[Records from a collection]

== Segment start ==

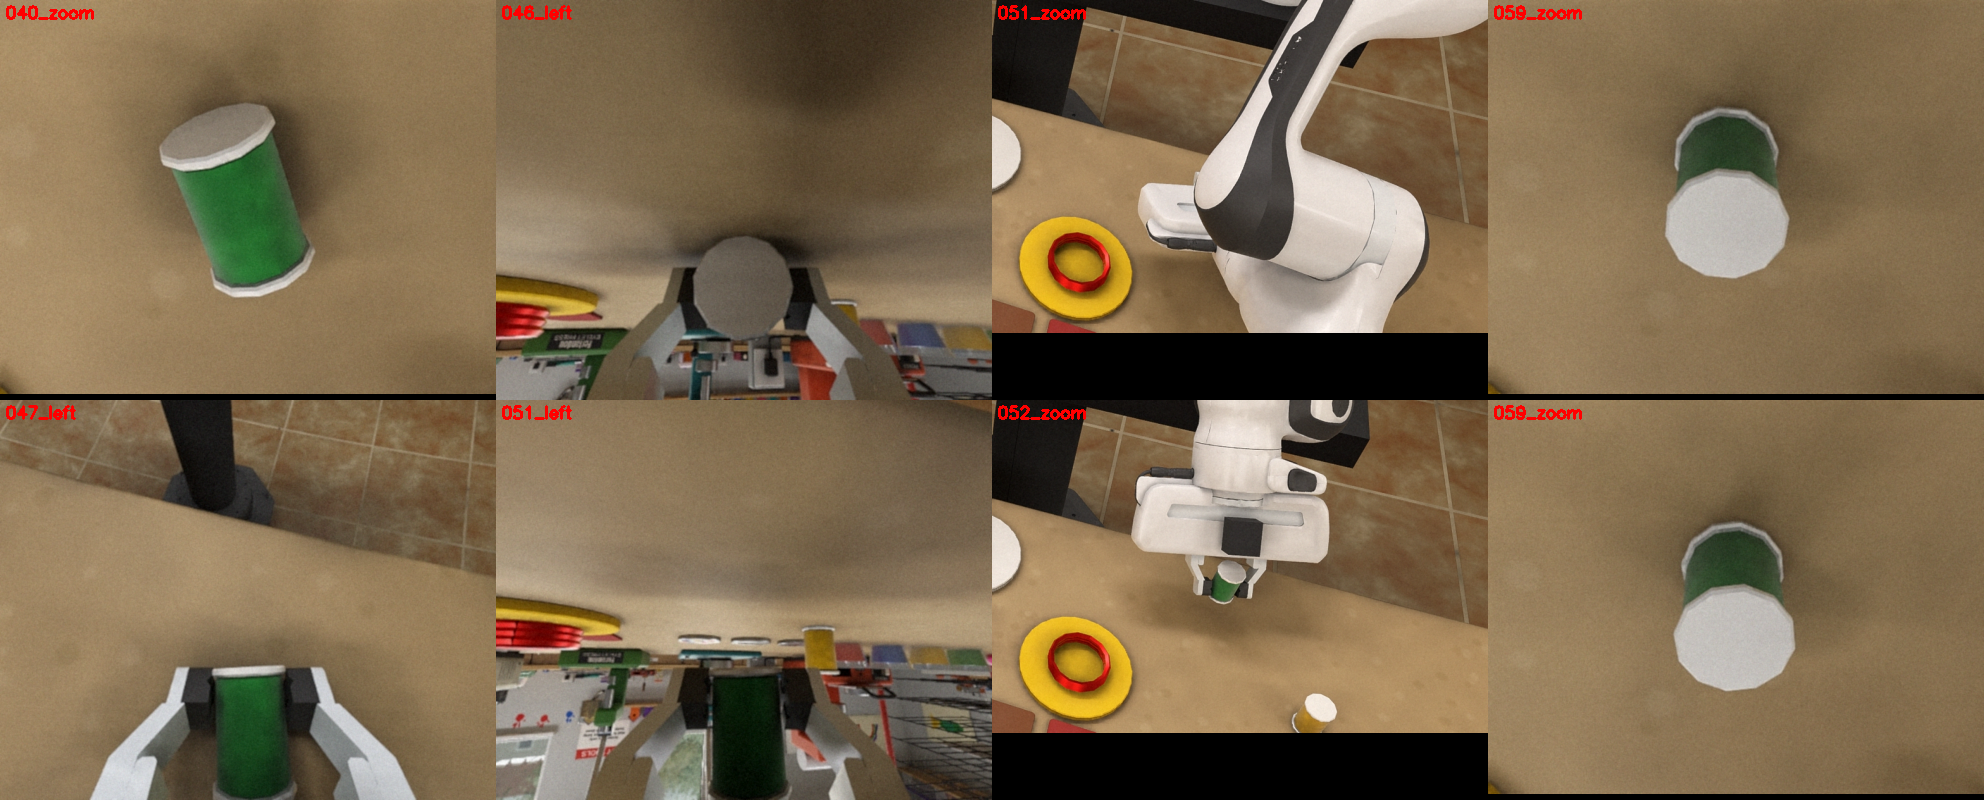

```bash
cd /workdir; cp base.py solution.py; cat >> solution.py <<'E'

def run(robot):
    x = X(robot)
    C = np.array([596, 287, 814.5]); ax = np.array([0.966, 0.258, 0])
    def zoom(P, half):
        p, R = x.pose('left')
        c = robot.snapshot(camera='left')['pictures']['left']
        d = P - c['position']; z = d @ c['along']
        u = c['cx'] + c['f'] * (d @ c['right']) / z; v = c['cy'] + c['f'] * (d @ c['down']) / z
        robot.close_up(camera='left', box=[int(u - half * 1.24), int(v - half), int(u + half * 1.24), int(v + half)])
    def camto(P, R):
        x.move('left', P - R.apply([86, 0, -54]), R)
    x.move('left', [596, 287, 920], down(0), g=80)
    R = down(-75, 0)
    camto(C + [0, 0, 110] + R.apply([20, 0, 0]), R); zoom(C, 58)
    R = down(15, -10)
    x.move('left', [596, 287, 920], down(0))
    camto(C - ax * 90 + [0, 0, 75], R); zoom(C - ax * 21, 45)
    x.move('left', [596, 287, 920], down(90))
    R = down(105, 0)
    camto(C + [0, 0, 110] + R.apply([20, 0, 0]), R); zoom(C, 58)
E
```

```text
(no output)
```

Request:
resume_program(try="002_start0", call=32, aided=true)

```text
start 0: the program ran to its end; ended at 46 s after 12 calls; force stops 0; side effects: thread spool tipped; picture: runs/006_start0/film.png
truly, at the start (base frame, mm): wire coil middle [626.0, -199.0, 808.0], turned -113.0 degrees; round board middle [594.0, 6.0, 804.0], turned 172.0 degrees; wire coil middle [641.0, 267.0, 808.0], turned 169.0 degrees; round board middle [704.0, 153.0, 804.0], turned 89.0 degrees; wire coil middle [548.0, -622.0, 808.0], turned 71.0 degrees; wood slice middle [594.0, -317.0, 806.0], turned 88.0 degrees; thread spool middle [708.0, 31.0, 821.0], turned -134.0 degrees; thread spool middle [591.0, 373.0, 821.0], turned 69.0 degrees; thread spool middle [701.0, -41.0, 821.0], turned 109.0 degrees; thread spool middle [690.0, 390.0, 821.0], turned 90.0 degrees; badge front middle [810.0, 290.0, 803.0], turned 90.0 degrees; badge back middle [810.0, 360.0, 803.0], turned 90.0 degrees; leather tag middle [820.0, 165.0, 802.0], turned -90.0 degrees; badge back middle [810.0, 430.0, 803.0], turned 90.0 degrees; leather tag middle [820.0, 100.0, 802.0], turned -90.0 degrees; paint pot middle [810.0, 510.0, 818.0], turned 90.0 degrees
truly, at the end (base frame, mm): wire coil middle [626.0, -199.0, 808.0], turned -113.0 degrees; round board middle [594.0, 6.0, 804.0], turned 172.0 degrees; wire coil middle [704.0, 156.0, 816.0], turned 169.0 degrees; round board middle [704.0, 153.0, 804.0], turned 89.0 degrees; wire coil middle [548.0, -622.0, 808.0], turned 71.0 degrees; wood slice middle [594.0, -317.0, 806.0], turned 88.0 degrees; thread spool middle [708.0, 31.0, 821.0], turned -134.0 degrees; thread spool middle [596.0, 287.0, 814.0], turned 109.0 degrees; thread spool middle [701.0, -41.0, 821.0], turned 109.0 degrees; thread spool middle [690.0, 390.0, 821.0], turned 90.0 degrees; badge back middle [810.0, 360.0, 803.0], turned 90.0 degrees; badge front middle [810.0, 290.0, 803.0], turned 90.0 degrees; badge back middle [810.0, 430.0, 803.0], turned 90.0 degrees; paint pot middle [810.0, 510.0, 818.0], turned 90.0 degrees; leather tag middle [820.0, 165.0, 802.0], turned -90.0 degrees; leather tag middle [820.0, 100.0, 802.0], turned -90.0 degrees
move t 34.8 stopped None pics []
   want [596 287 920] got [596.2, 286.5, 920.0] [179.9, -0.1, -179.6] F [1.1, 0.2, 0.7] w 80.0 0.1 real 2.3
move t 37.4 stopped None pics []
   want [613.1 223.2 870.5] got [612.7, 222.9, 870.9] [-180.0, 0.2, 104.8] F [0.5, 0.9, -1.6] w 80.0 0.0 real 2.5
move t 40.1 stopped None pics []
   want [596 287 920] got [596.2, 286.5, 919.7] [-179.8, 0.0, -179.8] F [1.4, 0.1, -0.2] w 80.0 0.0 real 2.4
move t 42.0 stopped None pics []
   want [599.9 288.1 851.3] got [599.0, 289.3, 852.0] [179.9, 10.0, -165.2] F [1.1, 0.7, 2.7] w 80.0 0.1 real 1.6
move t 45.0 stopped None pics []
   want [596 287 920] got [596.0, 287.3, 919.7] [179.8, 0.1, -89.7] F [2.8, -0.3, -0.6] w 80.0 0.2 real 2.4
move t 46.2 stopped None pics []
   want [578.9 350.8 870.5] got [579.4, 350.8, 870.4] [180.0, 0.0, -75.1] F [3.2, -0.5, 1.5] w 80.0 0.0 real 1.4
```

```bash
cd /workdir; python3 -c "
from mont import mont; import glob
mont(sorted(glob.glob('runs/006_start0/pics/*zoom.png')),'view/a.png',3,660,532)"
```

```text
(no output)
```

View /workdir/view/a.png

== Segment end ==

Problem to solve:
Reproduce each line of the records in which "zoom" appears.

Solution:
    def zoom(P, half):
    camto(C + [0, 0, 110] + R.apply([20, 0, 0]), R); zoom(C, 58)
    camto(C - ax * 90 + [0, 0, 75], R); zoom(C - ax * 21, 45)
    camto(C + [0, 0, 110] + R.apply([20, 0, 0]), R); zoom(C, 58)
mont(sorted(glob.glob('runs/006_start0/pics/*zoom.png')),'view/a.png',3,660,532)"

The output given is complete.